Time Complexity: O(n × log(min(time) × totalTrips)) where n is the number of buses.

Space Complexity: O(1) - only constant extra space used.

Example Walkthrough

Let's trace through with time = [2, 3, 5] and totalTrips = 8.

Initialize:

• left = 1, right = min(2, 3, 5) × 8 = 16
• first_true_index = -1

Iteration 1: left = 1, right = 16

• mid = (1 + 16) // 2 = 8
• Trips at time 8: 8//2 + 8//3 + 8//5 = 4 + 2 + 1 = 7
• feasible(8) = (7 >= 8) → false
• left = 8 + 1 = 9

Iteration 2: left = 9, right = 16

• mid = (9 + 16) // 2 = 12
• Trips at time 12: 12//2 + 12//3 + 12//5 = 6 + 4 + 2 = 12
• feasible(12) = (12 >= 8) → true
• first_true_index = 12, right = 12 - 1 = 11

Iteration 3: left = 9, right = 11

• mid = (9 + 11) // 2 = 10
• Trips at time 10: 10//2 + 10//3 + 10//5 = 5 + 3 + 2 = 10
• feasible(10) = (10 >= 8) → true
• first_true_index = 10, right = 10 - 1 = 9

Iteration 4: left = 9, right = 9

• mid = (9 + 9) // 2 = 9
• Trips at time 9: 9//2 + 9//3 + 9//5 = 4 + 3 + 1 = 8
• feasible(9) = (8 >= 8) → true
• first_true_index = 9, right = 9 - 1 = 8

Termination: left = 9 > right = 8, exit loop

Result: first_true_index = 9

Verification: At time 9, buses complete exactly 8 trips. At time 8, only 7 trips - insufficient.

Time and Space Complexity

The time complexity is O(n × log(m × k)), where:

• n is the length of the array time (used in the sum computation within the key function)
• m is the minimum value in the array time (found by min(time))
• k is totalTrips

The binary search operates on a range from 0 to mx = min(time) × totalTrips, which has O(m × k) elements. Each binary search iteration calls the key function lambda x: sum(x // v for v in time), which takes O(n) time to compute the sum over all buses. Since binary search performs O(log(m × k)) iterations, the total time complexity is O(n × log(m × k)).

The space complexity is O(1) as the algorithm only uses a constant amount of extra space for variables.
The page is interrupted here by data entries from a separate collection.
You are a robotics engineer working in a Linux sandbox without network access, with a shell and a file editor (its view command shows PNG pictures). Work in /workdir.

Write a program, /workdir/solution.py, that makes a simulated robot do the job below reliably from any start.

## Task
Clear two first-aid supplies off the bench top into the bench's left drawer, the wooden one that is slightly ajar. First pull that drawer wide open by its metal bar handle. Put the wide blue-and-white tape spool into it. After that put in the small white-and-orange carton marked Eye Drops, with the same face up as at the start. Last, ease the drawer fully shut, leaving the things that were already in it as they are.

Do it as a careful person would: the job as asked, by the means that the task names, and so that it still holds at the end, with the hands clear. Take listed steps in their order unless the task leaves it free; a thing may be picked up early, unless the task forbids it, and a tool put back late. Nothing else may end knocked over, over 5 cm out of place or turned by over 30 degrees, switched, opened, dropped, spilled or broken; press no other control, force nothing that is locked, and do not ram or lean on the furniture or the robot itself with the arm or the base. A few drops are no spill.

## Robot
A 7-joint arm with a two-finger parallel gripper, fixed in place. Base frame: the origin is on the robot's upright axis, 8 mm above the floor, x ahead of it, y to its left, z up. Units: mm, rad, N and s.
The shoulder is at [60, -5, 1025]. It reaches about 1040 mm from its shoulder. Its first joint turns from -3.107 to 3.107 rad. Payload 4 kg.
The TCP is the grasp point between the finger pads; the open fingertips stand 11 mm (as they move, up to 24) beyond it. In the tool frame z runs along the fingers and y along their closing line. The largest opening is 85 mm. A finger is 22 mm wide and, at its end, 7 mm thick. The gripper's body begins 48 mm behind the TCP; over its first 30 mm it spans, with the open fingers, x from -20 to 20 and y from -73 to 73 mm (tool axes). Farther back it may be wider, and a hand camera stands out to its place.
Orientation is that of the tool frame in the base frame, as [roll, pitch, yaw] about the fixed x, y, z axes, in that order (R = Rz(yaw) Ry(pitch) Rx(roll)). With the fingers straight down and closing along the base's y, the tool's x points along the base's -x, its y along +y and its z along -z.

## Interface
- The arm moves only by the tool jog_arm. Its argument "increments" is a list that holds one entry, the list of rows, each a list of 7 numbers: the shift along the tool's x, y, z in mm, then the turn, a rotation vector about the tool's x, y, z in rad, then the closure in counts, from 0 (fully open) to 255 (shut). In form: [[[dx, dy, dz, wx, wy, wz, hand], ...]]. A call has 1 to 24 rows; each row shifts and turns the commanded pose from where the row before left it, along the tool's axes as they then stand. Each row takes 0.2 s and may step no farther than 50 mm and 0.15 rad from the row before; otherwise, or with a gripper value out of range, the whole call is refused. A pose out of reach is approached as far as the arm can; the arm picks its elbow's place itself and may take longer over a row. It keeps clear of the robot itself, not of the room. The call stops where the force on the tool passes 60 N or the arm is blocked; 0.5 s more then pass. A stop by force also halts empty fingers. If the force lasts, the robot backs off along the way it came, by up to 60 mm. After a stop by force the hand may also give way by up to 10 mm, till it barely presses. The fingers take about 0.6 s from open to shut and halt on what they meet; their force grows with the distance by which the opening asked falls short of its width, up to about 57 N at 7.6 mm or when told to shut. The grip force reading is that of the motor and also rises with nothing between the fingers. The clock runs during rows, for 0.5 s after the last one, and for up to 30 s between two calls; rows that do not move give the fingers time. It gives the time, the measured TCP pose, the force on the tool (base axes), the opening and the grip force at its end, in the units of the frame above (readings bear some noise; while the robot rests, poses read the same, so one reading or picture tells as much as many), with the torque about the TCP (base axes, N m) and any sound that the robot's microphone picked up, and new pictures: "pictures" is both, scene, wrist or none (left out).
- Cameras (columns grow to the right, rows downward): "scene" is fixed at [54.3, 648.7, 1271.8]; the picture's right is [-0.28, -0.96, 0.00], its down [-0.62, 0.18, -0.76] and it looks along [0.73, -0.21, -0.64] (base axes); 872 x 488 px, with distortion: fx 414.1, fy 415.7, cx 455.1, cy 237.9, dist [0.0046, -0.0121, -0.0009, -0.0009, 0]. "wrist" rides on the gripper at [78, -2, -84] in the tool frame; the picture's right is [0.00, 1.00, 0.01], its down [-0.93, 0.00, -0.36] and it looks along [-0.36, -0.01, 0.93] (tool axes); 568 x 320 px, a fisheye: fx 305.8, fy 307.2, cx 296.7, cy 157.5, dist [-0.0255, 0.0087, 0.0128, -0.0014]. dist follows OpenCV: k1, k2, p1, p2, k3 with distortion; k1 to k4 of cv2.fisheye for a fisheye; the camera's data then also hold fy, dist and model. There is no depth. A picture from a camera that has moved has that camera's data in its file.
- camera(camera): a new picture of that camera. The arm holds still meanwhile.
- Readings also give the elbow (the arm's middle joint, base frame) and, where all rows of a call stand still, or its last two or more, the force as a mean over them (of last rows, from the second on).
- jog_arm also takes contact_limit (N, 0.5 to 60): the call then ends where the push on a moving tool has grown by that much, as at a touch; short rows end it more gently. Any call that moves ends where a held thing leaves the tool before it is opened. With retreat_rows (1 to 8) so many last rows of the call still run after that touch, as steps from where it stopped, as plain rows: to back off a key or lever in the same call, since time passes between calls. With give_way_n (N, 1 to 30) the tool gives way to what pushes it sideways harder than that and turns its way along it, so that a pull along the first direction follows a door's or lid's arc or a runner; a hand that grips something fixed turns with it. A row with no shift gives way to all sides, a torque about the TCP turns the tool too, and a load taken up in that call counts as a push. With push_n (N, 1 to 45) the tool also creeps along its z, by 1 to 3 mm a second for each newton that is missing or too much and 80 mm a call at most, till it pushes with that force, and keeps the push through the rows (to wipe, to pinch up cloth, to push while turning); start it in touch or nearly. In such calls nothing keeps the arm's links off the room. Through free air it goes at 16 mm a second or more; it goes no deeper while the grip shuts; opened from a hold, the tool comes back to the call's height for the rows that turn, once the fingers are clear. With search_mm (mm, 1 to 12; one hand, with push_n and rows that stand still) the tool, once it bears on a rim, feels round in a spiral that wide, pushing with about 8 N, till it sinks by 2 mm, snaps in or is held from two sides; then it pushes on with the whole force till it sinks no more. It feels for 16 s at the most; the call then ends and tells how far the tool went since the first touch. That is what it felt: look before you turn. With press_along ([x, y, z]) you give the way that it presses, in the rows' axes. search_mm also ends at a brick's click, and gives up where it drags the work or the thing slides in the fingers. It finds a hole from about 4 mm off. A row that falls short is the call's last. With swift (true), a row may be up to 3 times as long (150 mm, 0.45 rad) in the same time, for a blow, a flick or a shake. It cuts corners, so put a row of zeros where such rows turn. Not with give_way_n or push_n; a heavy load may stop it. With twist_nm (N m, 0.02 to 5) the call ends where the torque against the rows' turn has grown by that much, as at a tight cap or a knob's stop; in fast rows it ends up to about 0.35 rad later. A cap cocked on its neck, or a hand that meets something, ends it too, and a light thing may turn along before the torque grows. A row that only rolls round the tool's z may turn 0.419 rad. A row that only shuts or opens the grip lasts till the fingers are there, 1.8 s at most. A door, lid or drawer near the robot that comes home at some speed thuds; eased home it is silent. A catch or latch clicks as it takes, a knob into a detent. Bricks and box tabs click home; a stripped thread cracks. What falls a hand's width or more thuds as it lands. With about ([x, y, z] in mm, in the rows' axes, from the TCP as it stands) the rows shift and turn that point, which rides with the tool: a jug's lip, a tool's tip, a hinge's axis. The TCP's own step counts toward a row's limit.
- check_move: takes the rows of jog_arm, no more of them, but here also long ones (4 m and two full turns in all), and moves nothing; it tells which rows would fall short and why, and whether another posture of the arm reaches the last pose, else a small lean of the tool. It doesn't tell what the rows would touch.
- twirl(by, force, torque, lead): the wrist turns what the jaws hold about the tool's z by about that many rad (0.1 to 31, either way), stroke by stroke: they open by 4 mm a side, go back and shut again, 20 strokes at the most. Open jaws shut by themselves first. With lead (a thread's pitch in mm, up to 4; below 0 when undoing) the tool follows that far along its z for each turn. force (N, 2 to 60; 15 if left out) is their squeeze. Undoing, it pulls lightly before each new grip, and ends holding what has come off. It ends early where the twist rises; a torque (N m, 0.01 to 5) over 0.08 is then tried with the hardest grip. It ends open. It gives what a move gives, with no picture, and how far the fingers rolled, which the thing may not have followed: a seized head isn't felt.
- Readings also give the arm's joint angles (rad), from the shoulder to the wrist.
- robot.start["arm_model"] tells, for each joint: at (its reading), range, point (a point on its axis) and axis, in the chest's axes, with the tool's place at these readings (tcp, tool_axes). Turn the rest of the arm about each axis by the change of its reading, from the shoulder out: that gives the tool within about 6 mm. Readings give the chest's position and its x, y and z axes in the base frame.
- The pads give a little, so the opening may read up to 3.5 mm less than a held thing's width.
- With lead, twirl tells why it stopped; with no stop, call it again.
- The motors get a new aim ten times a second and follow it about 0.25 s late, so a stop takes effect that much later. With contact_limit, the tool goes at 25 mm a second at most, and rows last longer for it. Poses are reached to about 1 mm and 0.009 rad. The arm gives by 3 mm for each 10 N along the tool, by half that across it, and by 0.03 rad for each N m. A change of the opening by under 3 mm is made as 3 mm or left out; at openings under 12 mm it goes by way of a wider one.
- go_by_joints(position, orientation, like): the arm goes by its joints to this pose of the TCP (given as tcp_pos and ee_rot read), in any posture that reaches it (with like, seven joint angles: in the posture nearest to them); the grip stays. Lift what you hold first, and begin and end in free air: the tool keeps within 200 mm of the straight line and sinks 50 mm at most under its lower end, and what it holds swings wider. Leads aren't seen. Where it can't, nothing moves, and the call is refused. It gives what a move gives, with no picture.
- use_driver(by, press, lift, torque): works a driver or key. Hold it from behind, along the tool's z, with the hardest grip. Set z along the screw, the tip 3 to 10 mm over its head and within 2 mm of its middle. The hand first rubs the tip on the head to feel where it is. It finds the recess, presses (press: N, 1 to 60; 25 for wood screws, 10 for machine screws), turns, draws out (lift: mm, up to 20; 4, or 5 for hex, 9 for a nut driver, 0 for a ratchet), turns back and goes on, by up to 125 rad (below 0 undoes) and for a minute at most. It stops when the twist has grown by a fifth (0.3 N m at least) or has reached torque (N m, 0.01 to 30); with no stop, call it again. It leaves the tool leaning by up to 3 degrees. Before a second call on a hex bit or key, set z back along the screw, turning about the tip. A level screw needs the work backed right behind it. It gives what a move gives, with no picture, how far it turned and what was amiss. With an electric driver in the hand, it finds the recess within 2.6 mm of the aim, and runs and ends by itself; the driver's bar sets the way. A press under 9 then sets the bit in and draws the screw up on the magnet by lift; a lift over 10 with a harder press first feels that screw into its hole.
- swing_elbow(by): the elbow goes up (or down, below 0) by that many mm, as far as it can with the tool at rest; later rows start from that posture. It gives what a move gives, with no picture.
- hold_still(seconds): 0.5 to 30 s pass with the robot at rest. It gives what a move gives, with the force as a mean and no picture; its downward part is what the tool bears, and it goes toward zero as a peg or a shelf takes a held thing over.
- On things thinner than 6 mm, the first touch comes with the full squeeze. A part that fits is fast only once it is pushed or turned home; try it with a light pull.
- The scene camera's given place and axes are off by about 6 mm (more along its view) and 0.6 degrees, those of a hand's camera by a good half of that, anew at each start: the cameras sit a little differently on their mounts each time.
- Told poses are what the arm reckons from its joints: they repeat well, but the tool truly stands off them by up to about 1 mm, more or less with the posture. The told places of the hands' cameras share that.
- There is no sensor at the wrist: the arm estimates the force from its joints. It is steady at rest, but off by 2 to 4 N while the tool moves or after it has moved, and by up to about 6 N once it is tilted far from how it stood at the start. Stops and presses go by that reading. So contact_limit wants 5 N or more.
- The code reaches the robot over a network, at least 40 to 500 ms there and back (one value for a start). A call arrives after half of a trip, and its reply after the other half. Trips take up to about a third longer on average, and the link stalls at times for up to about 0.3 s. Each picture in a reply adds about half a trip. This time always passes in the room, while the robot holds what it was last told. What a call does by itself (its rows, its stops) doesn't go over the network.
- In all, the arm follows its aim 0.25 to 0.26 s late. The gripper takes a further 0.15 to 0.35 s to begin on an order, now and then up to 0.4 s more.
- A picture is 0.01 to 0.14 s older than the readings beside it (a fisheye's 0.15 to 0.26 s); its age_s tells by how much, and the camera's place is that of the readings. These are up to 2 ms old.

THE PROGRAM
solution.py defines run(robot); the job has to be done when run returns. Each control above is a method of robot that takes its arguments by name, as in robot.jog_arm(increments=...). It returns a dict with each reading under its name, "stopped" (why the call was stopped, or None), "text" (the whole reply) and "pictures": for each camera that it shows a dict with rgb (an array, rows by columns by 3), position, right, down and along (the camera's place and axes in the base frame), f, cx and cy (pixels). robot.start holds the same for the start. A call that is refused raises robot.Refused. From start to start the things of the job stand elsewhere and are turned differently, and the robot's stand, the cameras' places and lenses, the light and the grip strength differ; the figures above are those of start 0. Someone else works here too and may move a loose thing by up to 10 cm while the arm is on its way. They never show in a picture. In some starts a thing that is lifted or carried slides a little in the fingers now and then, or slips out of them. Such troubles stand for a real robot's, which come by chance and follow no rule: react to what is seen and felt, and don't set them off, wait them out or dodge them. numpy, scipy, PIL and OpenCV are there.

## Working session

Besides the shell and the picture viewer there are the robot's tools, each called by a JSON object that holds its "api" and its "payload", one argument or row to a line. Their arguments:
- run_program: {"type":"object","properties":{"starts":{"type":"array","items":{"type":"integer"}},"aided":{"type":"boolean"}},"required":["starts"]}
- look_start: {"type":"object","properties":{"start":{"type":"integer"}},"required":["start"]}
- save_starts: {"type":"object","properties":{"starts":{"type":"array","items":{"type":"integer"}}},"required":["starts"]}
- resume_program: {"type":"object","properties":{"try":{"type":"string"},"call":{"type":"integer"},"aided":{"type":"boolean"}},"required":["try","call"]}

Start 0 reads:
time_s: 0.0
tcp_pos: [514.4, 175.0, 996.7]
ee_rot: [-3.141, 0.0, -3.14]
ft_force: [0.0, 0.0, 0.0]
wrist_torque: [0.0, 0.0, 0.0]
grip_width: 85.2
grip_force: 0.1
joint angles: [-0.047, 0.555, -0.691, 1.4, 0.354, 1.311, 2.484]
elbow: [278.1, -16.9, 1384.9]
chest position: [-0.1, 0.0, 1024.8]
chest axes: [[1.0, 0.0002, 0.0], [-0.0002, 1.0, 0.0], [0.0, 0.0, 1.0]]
The bisect_left function with a range object and key function doesn't create the entire range in memory but rather computes values on-the-fly, maintaining constant space usage.

Learn more about how to find time and space complexity quickly.

Common Pitfalls

1. Using Wrong Binary Search Template Variant

A common mistake is using the while left < right with right = mid variant instead of the standard template with first_true_index tracking.

Wrong approach:

while left < right:
    mid = (left + right) // 2
    if feasible(mid):
        right = mid  # Wrong: should be right = mid - 1
    else:
        left = mid + 1
return left  # Wrong: should return first_true_index

Correct approach (using template):

first_true_index = -1
while left <= right:
    mid = (left + right) // 2
    if feasible(mid):
        first_true_index = mid
        right = mid - 1
    else:
        left = mid + 1
return first_true_index

2. Integer Overflow for Large Inputs

When totalTrips is very large (up to 10^7) and min(time) is also large, the multiplication min(time) * totalTrips could overflow in languages with fixed integer sizes.

Solution: Use appropriate data types (long in Java, long long in C++, bigint in TypeScript):

long right = (long) minTime * totalTrips;  // Cast to long before multiplication

3. Forgetting to Handle Edge Cases

When all buses are very slow or totalTrips is 1, the result might be at the boundary.

Solution: The template handles this naturally since first_true_index will be set on the first feasible value found.

4. Off-by-One in Search Range

Starting with left = 0 instead of left = 1 can cause issues since time 0 results in 0 trips.

Solution: Always start with left = 1 as the minimum meaningful time value.